A while ago I dug into my DNA via a number of services. I had the uncommon opportunity of being able to compare the results of two services (while only really paying for one). Now I finally got around to writing this up and might update it over time as I do more genealogy-related things. https://yousefamar.com/memo/notes/my/dna/
My friend Selvan sent me this puzzle:
Feel free to give it a try before revealing my thought process and solution! Also, in case you're wondering, the sticks do have to have marshmallows on both ends, and they're straight, and marshmallows can't be in the same position or at infinity. Also, the sticks can cross (this doesn't violate the "2D" requirement). None of this was obvious to me!
At first, I looked at this as a graph. The graph is undirected and the vertices unlabelled. There are two possible edge weights, and the graph is not allowed to violate the triangle inequality. Intuitively, whenever edge weights are involved, I think of force-directed graphs (like a spring system with different length springs) that relax into a configuration where there's no tension in the springs.
Anyway, if you think about it as a graph, you'll realise that topologically, the first configuration is exactly the same as a square with an X in it. In fact, it's not possible for any other configuration to exist, as a graph with 4 vertices and 6 edges is completely connected. This means that we can't play around with topology, only the edge weights (or rather, move the vertices around, if you think of it that way).
There is no alternative layout where a fourth vertex is inside a triangle like the example, so the vertices *must* be in a quadrilateral layout. If you then build a trapezium using three long sticks and one short stick, you'll quickly see that there's a layout at which the shorter ones are all the same length. I made a visualisation to help illustrate this:
Afterwards, Selvan prompted me to realise that the distance between the bottom left corner and the point of intersection in the middle of the X should be the same as the red line distance, answering at which point exactly the vertices along the red lines are equidistant from each other!
Almost exactly 6 years ago, I ate too many Pringles, as reminded by my photo app throwback. My brother won a contest where the prize was crates of Pringles and he gave me all the sour cream and onion ones. I ate too many of them in too short a time and since then I kind of lost my taste for them. The same thing happened to me with peanuts — I used to love them and now I basically never eat them.
When I was a student, I got an oyster photocard for commuting with a discount. Eventually I also had my railcard added to this (though IIRC, the discounts aren't cumulative). I had it renewed right at the last possible moment before expiry and aging out, and the new card was meant to expire on the 31st of Jan 2020. It never did and I've been using it since — maybe expiry meant the discount?
Eventually the outermost plastic layers peeled off (the layer with my name and photo on it) leaving an ominous blank card.
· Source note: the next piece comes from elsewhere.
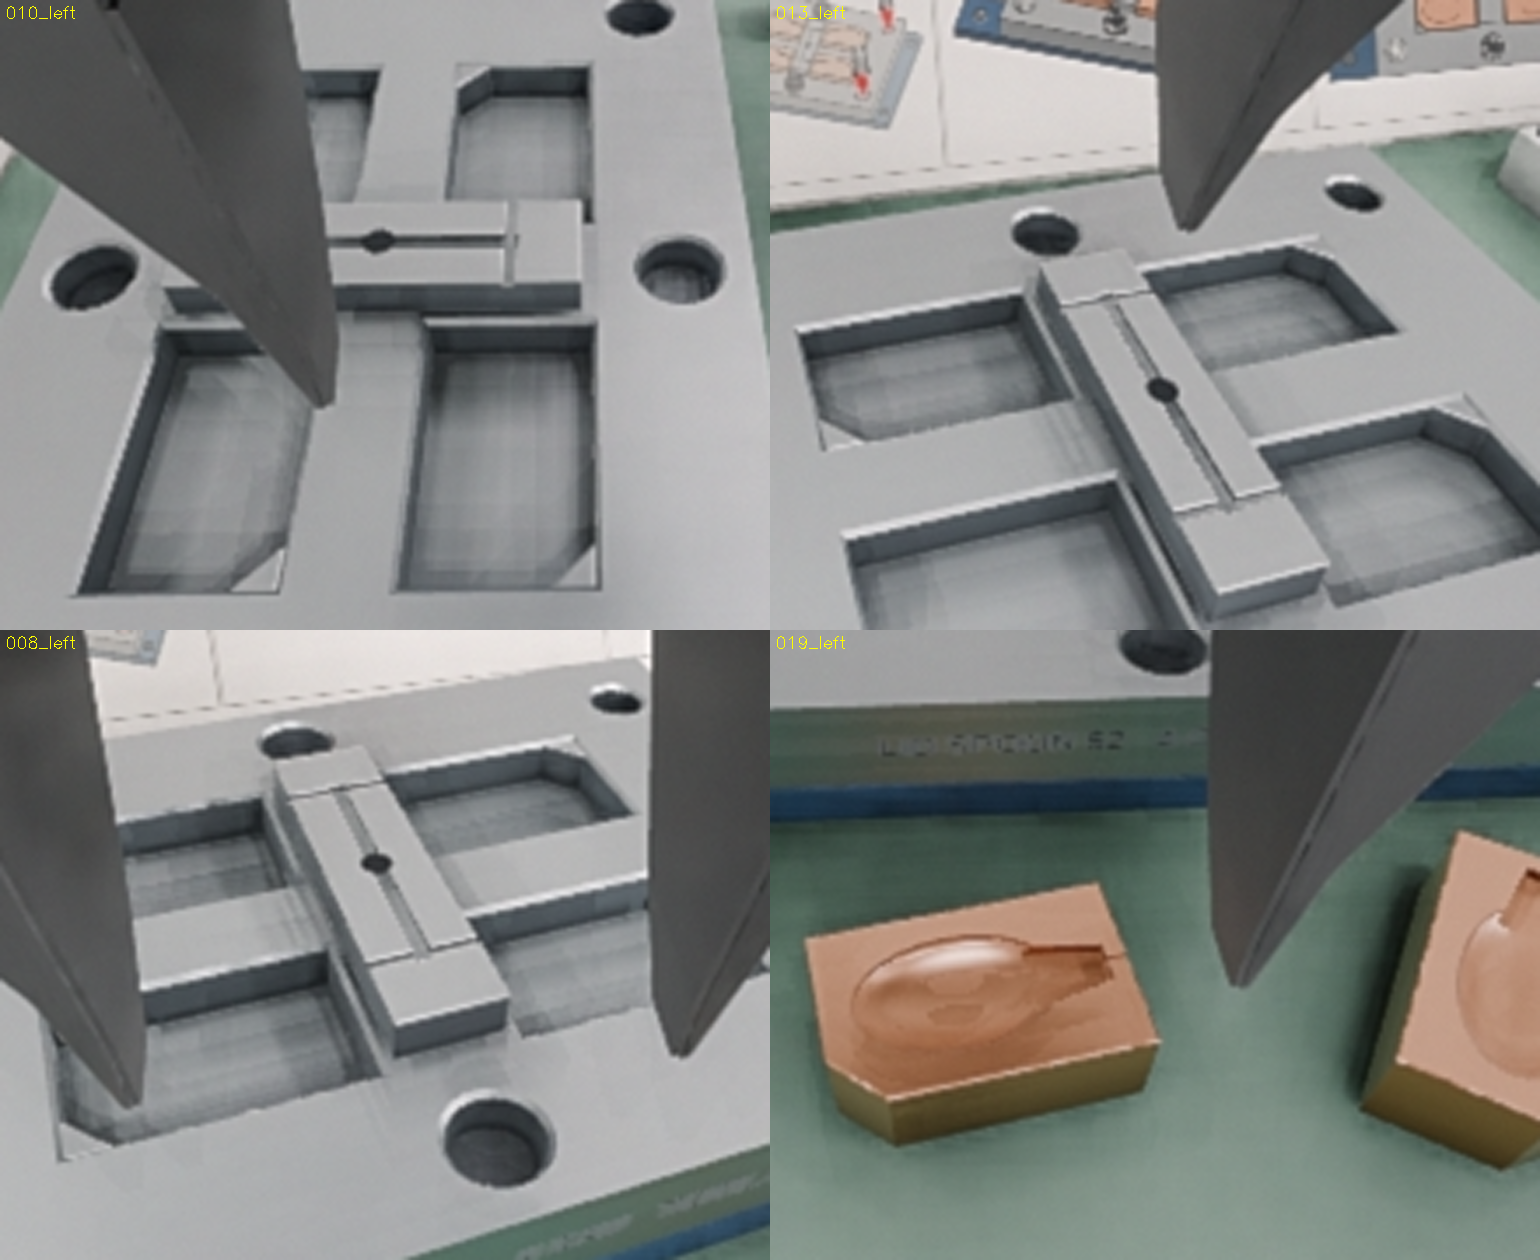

The card number was also peeled off, so when I had an incomplete trip one day, while getting that sorted, a friendly TFL employee let me know what it was on a receipt of my past few journeys. Only then did I really think about what the point of using an oyster card is (since I'm not getting discounts anymore) over a contactless credit card.
It seems there isn't really much of a benefit for me, so I'll probably just let it run out and stop using it. I might draw a little picture in that empty spot.
I had a normal oyster card many many years ago (before the first photocard) that I at some point added to the online dashboard with 60p still on it. I had given this oyster card to a homeless lady thinking there was more than that on it and she probably tossed it. I reckon if I plan my last trip in such a way that the balance goes to -60p, then never top it up again, then my overall balance with TFL should be... well, balanced!